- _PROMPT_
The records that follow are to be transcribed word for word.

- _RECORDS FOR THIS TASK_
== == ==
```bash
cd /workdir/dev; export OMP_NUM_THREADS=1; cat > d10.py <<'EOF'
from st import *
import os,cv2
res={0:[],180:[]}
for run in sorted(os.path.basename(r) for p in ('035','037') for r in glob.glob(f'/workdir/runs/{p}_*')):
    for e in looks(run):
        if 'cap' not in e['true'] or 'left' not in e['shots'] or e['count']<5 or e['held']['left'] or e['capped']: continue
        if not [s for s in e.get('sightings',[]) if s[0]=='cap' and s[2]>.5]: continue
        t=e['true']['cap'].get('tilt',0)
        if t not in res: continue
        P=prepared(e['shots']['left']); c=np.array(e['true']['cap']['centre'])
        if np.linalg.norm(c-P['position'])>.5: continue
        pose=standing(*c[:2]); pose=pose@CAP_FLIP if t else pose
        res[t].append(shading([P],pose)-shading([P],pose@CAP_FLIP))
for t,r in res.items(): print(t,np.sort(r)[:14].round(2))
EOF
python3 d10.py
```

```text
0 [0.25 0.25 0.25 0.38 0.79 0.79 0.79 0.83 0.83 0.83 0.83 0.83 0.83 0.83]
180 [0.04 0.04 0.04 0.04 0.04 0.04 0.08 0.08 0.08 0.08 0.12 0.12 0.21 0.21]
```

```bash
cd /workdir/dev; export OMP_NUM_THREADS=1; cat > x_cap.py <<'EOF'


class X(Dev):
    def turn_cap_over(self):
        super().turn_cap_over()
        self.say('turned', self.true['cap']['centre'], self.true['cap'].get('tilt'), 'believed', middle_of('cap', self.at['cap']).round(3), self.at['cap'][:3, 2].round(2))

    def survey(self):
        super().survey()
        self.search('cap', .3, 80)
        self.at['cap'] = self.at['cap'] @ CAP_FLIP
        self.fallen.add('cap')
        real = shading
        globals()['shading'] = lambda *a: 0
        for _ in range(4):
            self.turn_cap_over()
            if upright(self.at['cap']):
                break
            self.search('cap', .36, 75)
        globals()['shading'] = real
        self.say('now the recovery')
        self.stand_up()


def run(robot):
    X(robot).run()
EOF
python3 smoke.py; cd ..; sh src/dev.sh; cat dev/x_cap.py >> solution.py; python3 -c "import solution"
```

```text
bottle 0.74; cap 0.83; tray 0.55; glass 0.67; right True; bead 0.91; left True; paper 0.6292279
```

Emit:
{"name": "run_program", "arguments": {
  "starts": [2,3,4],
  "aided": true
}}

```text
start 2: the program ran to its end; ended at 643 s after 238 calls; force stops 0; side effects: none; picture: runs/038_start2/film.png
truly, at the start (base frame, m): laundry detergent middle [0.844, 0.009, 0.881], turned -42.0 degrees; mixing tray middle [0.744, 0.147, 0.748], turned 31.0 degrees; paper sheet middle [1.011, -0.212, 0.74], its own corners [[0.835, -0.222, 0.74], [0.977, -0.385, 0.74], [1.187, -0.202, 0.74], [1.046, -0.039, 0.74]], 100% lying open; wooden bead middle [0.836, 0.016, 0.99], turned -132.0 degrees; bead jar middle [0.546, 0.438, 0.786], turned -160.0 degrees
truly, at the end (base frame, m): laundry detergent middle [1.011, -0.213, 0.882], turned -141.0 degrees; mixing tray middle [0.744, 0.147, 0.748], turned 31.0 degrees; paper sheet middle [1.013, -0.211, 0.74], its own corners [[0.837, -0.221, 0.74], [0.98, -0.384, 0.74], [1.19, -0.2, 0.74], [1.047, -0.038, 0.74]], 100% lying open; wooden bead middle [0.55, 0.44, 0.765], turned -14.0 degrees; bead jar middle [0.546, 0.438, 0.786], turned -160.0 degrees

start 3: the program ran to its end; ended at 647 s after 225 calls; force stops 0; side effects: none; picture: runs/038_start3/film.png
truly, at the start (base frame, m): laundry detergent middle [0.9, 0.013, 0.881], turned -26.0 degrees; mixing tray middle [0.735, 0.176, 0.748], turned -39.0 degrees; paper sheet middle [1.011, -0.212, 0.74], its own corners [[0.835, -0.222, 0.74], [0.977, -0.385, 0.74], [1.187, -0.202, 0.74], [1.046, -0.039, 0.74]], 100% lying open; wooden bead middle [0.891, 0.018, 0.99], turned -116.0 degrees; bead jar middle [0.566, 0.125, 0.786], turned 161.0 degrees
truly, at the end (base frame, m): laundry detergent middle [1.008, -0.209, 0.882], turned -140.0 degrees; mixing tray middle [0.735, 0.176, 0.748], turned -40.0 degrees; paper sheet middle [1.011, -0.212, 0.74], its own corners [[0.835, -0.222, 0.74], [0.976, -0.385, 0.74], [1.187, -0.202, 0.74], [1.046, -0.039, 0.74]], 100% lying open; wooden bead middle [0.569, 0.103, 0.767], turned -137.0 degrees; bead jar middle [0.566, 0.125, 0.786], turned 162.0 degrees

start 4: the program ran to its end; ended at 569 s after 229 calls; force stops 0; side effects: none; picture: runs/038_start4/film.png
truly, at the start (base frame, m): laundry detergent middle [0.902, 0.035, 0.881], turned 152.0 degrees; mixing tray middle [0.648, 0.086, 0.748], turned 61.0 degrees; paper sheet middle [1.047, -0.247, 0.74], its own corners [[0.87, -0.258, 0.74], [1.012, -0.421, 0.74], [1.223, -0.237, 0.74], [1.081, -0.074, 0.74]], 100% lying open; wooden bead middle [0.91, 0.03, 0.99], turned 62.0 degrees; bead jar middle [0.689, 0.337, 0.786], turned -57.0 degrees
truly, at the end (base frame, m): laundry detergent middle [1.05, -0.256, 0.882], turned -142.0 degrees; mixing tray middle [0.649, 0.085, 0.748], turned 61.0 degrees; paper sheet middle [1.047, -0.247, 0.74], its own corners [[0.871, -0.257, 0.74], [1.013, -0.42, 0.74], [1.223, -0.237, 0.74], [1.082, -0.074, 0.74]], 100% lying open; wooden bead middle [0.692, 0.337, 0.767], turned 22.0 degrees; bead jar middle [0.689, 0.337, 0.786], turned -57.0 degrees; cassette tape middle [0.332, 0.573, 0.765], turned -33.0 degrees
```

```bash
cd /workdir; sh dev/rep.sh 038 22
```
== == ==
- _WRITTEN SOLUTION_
```bash
cd /workdir/dev; export OMP_NUM_THREADS=1; cat > d10.py <<'EOF'
from st import *
import os,cv2
res={0:[],180:[]}
for run in sorted(os.path.basename(r) for p in ('035','037') for r in glob.glob(f'/workdir/runs/{p}_*')):
    for e in looks(run):
        if 'cap' not in e['true'] or 'left' not in e['shots'] or e['count']<5 or e['held']['left'] or e['capped']: continue
        if not [s for s in e.get('sightings',[]) if s[0]=='cap' and s[2]>.5]: continue
        t=e['true']['cap'].get('tilt',0)
        if t not in res: continue
        P=prepared(e['shots']['left']); c=np.array(e['true']['cap']['centre'])
        if np.linalg.norm(c-P['position'])>.5: continue
        pose=standing(*c[:2]); pose=pose@CAP_FLIP if t else pose
        res[t].append(shading([P],pose)-shading([P],pose@CAP_FLIP))
for t,r in res.items(): print(t,np.sort(r)[:14].round(2))
EOF
python3 d10.py
```

```text
0 [0.25 0.25 0.25 0.38 0.79 0.79 0.79 0.83 0.83 0.83 0.83 0.83 0.83 0.83]
180 [0.04 0.04 0.04 0.04 0.04 0.04 0.08 0.08 0.08 0.08 0.12 0.12 0.21 0.21]
```

```bash
cd /workdir/dev; export OMP_NUM_THREADS=1; cat > x_cap.py <<'EOF'


class X(Dev):
    def turn_cap_over(self):
        super().turn_cap_over()
        self.say('turned', self.true['cap']['centre'], self.true['cap'].get('tilt'), 'believed', middle_of('cap', self.at['cap']).round(3), self.at['cap'][:3, 2].round(2))

    def survey(self):
        super().survey()
        self.search('cap', .3, 80)
        self.at['cap'] = self.at['cap'] @ CAP_FLIP
        self.fallen.add('cap')
        real = shading
        globals()['shading'] = lambda *a: 0
        for _ in range(4):
            self.turn_cap_over()
            if upright(self.at['cap']):
                break
            self.search('cap', .36, 75)
        globals()['shading'] = real
        self.say('now the recovery')
        self.stand_up()


def run(robot):
    X(robot).run()
EOF
python3 smoke.py; cd ..; sh src/dev.sh; cat dev/x_cap.py >> solution.py; python3 -c "import solution"
```

```text
bottle 0.74; cap 0.83; tray 0.55; glass 0.67; right True; bead 0.91; left True; paper 0.6292279
```

Emit:
{"name": "run_program", "arguments": {
  "starts": [2,3,4],
  "aided": true
}}

```text
start 2: the program ran to its end; ended at 643 s after 238 calls; force stops 0; side effects: none; picture: runs/038_start2/film.png
truly, at the start (base frame, m): laundry detergent middle [0.844, 0.009, 0.881], turned -42.0 degrees; mixing tray middle [0.744, 0.147, 0.748], turned 31.0 degrees; paper sheet middle [1.011, -0.212, 0.74], its own corners [[0.835, -0.222, 0.74], [0.977, -0.385, 0.74], [1.187, -0.202, 0.74], [1.046, -0.039, 0.74]], 100% lying open; wooden bead middle [0.836, 0.016, 0.99], turned -132.0 degrees; bead jar middle [0.546, 0.438, 0.786], turned -160.0 degrees
truly, at the end (base frame, m): laundry detergent middle [1.011, -0.213, 0.882], turned -141.0 degrees; mixing tray middle [0.744, 0.147, 0.748], turned 31.0 degrees; paper sheet middle [1.013, -0.211, 0.74], its own corners [[0.837, -0.221, 0.74], [0.98, -0.384, 0.74], [1.19, -0.2, 0.74], [1.047, -0.038, 0.74]], 100% lying open; wooden bead middle [0.55, 0.44, 0.765], turned -14.0 degrees; bead jar middle [0.546, 0.438, 0.786], turned -160.0 degrees

start 3: the program ran to its end; ended at 647 s after 225 calls; force stops 0; side effects: none; picture: runs/038_start3/film.png
truly, at the start (base frame, m): laundry detergent middle [0.9, 0.013, 0.881], turned -26.0 degrees; mixing tray middle [0.735, 0.176, 0.748], turned -39.0 degrees; paper sheet middle [1.011, -0.212, 0.74], its own corners [[0.835, -0.222, 0.74], [0.977, -0.385, 0.74], [1.187, -0.202, 0.74], [1.046, -0.039, 0.74]], 100% lying open; wooden bead middle [0.891, 0.018, 0.99], turned -116.0 degrees; bead jar middle [0.566, 0.125, 0.786], turned 161.0 degrees
truly, at the end (base frame, m): laundry detergent middle [1.008, -0.209, 0.882], turned -140.0 degrees; mixing tray middle [0.735, 0.176, 0.748], turned -40.0 degrees; paper sheet middle [1.011, -0.212, 0.74], its own corners [[0.835, -0.222, 0.74], [0.976, -0.385, 0.74], [1.187, -0.202, 0.74], [1.046, -0.039, 0.74]], 100% lying open; wooden bead middle [0.569, 0.103, 0.767], turned -137.0 degrees; bead jar middle [0.566, 0.125, 0.786], turned 162.0 degrees

start 4: the program ran to its end; ended at 569 s after 229 calls; force stops 0; side effects: none; picture: runs/038_start4/film.png
truly, at the start (base frame, m): laundry detergent middle [0.902, 0.035, 0.881], turned 152.0 degrees; mixing tray middle [0.648, 0.086, 0.748], turned 61.0 degrees; paper sheet middle [1.047, -0.247, 0.74], its own corners [[0.87, -0.258, 0.74], [1.012, -0.421, 0.74], [1.223, -0.237, 0.74], [1.081, -0.074, 0.74]], 100% lying open; wooden bead middle [0.91, 0.03, 0.99], turned 62.0 degrees; bead jar middle [0.689, 0.337, 0.786], turned -57.0 degrees
truly, at the end (base frame, m): laundry detergent middle [1.05, -0.256, 0.882], turned -142.0 degrees; mixing tray middle [0.649, 0.085, 0.748], turned 61.0 degrees; paper sheet middle [1.047, -0.247, 0.74], its own corners [[0.871, -0.257, 0.74], [1.013, -0.42, 0.74], [1.223, -0.237, 0.74], [1.082, -0.074, 0.74]], 100% lying open; wooden bead middle [0.692, 0.337, 0.767], turned 22.0 degrees; bead jar middle [0.689, 0.337, 0.786], turned -57.0 degrees; cassette tape middle [0.332, 0.573, 0.765], turned -33.0 degrees
```

```bash
cd /workdir; sh dev/rep.sh 038 22
```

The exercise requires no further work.